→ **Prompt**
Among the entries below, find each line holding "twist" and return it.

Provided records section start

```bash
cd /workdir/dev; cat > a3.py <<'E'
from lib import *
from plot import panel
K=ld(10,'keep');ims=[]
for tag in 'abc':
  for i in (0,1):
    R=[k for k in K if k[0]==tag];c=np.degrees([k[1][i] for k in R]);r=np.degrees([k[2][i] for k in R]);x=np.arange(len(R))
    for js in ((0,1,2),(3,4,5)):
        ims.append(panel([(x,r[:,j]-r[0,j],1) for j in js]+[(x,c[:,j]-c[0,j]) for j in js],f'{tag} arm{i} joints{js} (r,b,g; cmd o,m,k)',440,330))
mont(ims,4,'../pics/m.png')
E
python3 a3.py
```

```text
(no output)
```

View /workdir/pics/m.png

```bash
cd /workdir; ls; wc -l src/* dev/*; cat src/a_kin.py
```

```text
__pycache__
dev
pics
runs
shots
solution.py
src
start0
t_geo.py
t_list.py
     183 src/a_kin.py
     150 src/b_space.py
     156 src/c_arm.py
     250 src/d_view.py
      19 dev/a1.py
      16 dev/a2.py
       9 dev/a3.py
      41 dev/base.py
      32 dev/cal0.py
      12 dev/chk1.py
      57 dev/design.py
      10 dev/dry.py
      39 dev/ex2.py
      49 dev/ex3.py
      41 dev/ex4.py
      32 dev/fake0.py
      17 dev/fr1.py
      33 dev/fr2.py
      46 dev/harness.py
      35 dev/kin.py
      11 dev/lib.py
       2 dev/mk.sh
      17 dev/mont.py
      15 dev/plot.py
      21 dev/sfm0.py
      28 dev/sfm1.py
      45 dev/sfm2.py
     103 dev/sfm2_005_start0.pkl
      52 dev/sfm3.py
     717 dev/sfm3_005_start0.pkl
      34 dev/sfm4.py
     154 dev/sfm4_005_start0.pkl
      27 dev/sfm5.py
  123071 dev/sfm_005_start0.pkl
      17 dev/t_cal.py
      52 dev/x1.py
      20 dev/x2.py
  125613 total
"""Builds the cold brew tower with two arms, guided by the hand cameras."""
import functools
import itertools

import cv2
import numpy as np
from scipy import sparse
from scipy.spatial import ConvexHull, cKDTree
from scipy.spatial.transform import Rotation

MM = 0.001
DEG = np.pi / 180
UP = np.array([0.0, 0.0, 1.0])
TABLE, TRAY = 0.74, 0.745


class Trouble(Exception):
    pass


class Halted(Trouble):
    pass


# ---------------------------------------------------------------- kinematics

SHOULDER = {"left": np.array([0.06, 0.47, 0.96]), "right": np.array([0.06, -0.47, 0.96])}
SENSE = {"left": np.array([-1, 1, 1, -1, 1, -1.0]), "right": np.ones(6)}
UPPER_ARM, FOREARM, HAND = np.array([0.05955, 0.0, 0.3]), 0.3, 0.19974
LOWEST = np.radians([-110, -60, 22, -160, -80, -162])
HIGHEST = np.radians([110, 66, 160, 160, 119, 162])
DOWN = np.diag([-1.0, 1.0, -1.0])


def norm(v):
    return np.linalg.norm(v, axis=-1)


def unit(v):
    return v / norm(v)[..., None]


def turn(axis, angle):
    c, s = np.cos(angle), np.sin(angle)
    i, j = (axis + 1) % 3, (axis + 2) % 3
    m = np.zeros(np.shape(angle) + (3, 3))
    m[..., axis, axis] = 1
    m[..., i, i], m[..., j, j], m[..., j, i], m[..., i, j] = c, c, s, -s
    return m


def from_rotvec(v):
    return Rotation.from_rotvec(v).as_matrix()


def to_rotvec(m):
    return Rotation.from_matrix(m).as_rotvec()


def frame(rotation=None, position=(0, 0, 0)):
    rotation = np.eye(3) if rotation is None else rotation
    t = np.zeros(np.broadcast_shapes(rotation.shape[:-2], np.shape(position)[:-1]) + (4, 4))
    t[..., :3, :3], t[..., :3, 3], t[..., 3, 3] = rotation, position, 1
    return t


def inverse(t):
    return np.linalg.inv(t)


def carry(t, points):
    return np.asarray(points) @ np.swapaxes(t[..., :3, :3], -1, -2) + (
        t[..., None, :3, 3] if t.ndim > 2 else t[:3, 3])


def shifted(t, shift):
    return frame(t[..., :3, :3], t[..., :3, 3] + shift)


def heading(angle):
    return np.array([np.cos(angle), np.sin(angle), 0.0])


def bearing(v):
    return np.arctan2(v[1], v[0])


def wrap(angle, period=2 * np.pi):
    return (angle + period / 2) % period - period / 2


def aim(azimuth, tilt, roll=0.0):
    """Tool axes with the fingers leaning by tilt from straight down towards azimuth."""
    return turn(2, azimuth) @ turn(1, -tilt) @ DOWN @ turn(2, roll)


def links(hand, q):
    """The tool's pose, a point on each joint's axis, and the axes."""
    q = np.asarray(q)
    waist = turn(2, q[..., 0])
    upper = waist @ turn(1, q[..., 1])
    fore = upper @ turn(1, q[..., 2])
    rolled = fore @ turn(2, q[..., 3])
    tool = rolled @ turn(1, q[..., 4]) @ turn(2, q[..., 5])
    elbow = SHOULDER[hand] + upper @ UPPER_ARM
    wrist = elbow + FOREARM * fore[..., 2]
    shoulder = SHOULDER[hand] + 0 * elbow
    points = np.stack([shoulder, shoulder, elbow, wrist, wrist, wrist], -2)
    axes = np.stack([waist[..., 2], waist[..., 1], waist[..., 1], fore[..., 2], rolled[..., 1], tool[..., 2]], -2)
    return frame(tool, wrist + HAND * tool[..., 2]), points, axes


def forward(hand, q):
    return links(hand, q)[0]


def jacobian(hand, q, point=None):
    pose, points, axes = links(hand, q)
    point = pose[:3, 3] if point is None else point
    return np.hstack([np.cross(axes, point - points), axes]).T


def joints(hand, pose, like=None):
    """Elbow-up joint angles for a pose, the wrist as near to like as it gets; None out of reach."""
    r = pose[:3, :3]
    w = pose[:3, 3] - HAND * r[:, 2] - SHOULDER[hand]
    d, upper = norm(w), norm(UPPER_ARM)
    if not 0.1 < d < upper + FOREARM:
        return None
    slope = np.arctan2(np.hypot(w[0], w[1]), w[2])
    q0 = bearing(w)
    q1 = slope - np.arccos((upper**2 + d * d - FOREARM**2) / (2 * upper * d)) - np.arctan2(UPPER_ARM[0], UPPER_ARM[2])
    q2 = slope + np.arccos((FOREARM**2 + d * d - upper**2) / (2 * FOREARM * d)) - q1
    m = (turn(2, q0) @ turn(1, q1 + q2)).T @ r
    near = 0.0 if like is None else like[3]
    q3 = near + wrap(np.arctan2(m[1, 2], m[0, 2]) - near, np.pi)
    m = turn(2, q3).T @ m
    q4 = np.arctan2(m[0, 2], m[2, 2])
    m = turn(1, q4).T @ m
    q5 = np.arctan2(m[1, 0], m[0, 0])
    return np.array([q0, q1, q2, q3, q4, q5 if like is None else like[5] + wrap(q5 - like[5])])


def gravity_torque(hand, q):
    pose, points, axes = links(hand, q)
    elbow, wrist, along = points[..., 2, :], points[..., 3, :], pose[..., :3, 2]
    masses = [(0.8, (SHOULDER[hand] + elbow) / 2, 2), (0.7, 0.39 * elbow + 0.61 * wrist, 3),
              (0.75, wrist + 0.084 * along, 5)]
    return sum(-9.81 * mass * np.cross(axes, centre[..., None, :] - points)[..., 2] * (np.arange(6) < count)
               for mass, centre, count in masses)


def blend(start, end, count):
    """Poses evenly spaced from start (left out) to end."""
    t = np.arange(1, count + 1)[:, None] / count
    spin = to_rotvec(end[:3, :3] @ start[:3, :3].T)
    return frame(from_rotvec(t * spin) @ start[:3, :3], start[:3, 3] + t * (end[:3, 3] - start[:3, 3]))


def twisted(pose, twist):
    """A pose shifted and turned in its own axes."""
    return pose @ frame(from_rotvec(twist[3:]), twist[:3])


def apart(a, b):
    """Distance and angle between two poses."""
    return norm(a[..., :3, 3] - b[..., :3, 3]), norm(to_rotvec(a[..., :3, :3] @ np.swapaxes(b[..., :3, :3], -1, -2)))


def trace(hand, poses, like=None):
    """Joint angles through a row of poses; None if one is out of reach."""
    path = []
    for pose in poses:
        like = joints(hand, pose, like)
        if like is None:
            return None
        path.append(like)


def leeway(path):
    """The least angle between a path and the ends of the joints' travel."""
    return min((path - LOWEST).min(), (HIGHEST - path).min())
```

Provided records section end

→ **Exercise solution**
def twisted(pose, twist):
    return pose @ frame(from_rotvec(twist[3:]), twist[:3])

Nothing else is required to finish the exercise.